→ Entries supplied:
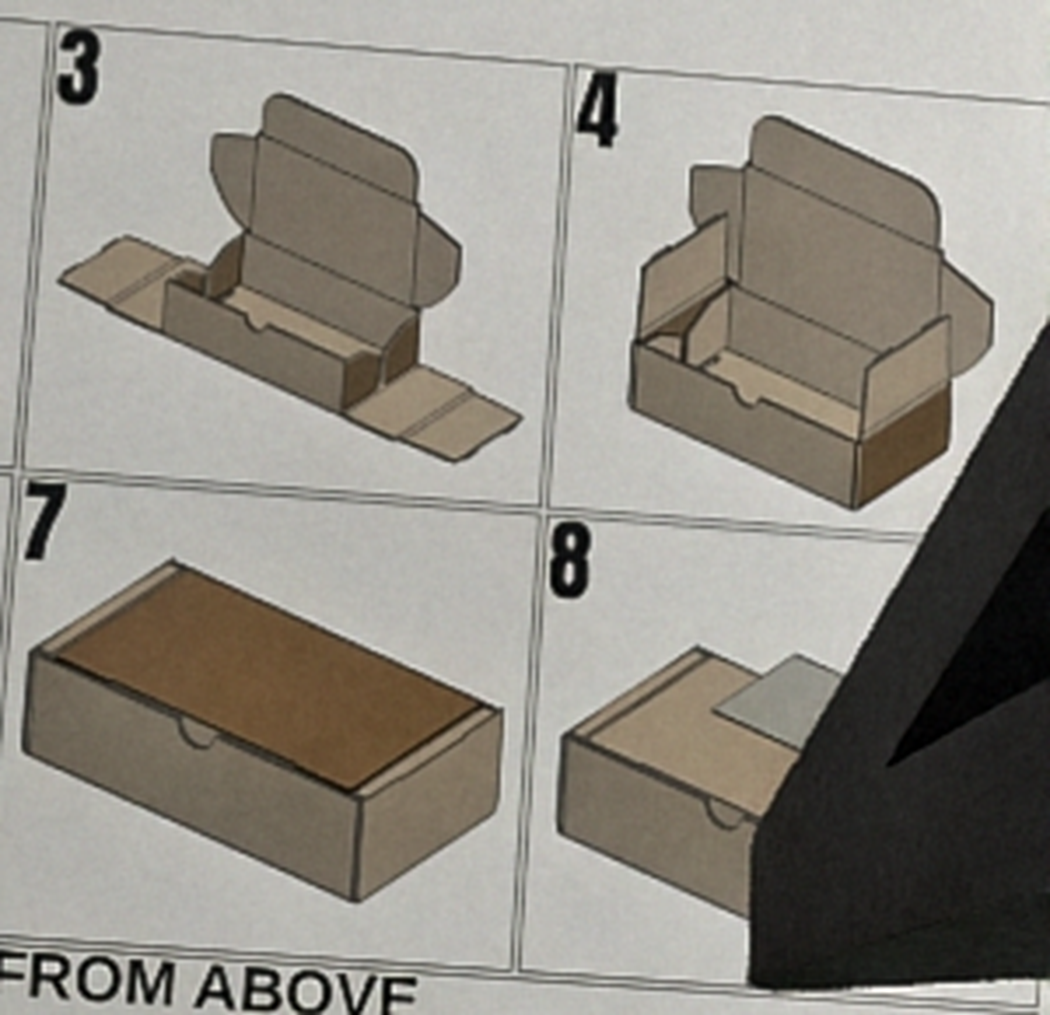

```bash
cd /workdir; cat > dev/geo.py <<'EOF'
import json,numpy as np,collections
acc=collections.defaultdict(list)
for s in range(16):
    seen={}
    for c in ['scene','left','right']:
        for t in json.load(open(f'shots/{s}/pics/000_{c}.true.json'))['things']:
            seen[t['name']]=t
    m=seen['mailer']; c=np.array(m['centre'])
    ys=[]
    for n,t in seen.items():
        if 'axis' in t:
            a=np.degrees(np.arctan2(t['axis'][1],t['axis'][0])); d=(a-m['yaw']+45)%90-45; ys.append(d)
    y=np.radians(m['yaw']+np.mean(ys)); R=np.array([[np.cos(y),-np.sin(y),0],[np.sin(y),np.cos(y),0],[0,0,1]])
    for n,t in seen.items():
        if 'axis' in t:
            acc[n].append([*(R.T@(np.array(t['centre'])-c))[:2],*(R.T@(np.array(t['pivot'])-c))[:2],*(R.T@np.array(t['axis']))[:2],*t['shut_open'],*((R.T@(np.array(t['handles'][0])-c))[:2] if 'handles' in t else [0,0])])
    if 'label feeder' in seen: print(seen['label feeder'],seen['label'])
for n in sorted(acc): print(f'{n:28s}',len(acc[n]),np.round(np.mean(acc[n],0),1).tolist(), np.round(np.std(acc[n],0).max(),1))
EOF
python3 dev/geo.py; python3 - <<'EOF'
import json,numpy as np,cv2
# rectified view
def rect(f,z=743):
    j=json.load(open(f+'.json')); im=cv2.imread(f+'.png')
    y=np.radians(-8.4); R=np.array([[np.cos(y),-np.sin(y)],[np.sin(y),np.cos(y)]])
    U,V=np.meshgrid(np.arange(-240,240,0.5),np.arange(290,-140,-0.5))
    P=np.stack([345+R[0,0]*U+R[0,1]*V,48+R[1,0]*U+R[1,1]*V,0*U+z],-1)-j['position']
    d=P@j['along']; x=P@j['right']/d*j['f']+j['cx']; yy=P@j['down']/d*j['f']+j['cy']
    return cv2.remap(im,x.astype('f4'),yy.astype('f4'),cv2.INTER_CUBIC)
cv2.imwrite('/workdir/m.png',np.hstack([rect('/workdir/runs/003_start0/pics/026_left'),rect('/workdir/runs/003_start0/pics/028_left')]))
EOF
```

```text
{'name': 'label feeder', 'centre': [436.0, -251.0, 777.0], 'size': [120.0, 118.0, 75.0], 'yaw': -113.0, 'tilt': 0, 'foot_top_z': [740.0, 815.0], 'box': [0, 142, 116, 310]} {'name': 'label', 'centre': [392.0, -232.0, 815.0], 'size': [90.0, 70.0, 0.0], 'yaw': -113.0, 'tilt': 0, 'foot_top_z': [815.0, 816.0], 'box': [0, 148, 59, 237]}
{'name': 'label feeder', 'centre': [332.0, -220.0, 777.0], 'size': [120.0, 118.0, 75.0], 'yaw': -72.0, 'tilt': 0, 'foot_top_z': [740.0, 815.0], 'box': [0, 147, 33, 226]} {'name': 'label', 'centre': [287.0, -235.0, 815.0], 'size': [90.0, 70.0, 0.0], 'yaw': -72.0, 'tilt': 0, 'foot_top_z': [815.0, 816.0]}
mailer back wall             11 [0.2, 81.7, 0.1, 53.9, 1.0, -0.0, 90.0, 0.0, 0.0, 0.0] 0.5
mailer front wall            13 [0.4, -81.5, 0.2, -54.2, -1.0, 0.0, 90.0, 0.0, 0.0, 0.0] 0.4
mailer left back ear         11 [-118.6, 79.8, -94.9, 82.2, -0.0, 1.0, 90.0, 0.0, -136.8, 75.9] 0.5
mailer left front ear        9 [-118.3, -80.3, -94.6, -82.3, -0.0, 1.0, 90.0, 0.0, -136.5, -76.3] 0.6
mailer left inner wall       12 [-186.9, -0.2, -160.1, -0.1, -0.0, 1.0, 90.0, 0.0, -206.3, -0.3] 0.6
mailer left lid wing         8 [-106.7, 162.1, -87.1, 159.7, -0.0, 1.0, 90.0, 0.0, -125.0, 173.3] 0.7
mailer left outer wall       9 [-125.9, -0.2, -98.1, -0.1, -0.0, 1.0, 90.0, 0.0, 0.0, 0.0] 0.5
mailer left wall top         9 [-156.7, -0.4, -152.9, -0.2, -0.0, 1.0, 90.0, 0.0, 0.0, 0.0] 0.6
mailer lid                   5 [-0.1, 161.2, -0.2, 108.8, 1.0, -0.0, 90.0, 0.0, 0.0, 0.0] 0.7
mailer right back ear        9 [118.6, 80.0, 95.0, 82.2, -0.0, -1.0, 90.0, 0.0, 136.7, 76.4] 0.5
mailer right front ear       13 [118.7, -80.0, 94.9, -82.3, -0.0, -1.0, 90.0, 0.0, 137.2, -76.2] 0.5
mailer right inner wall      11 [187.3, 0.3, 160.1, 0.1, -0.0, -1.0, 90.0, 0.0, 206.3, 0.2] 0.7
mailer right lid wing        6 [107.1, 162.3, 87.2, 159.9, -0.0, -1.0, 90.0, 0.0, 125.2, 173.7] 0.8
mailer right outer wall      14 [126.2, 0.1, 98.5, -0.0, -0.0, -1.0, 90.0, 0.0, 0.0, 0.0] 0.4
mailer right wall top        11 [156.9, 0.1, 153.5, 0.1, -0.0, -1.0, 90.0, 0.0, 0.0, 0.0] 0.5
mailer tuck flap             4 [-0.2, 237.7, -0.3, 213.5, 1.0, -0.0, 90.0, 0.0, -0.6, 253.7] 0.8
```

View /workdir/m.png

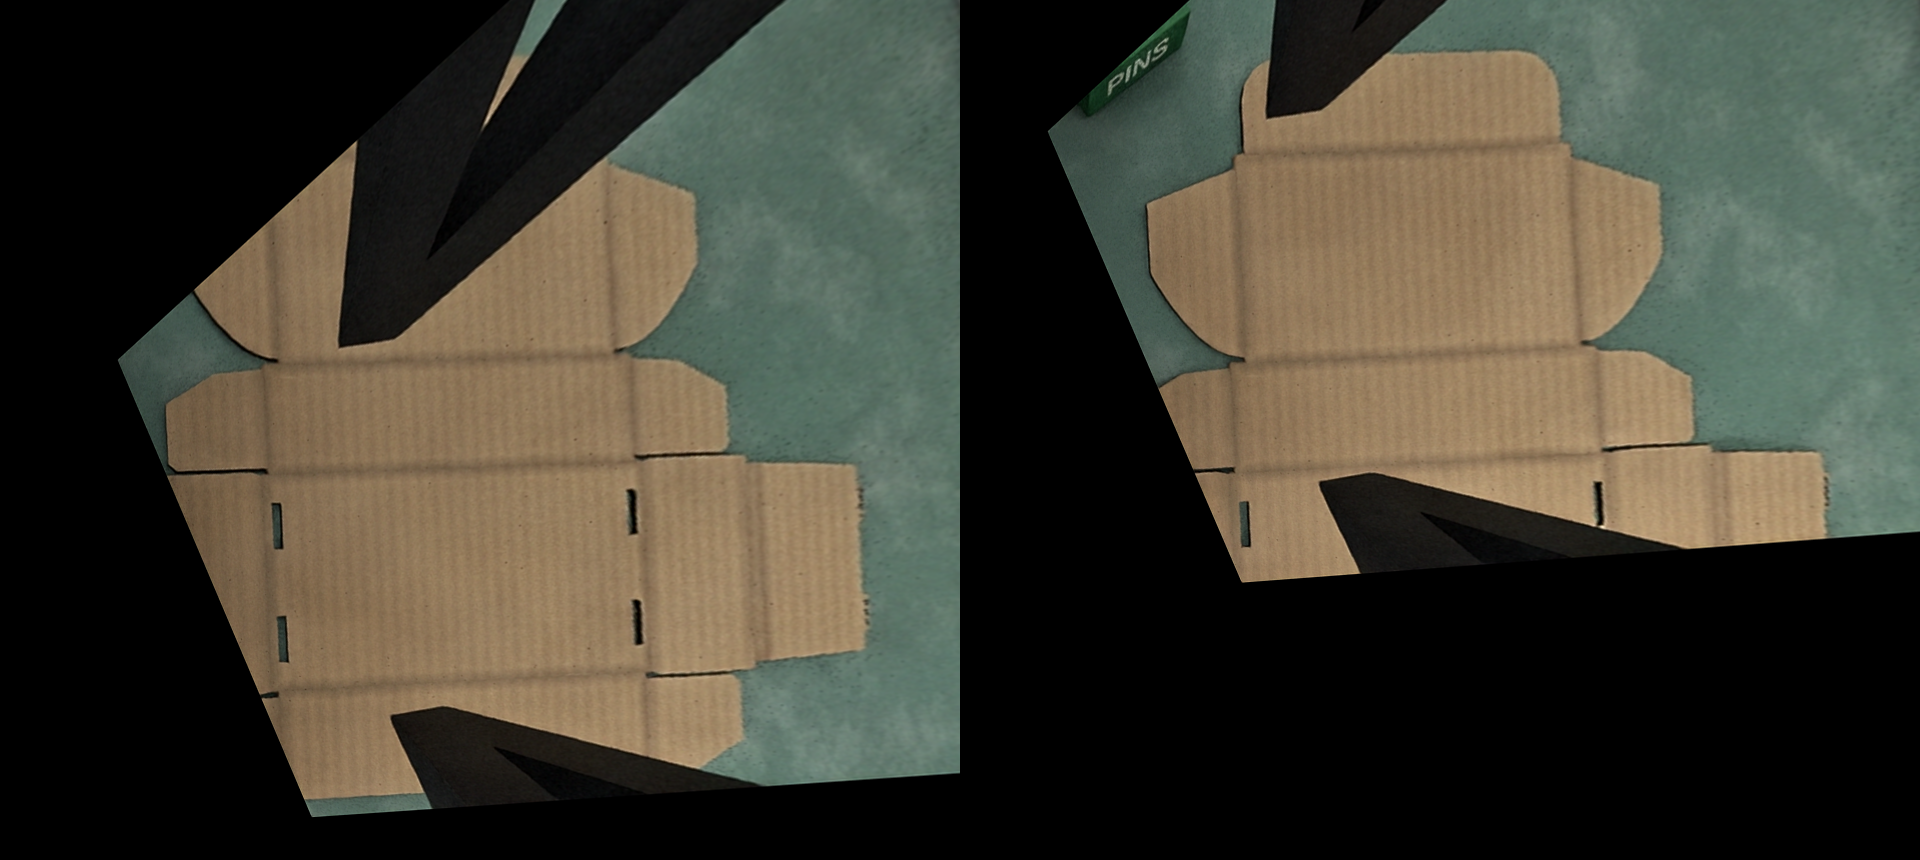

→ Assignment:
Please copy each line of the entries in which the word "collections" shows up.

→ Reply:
import json,numpy as np,collections
acc=collections.defaultdict(list)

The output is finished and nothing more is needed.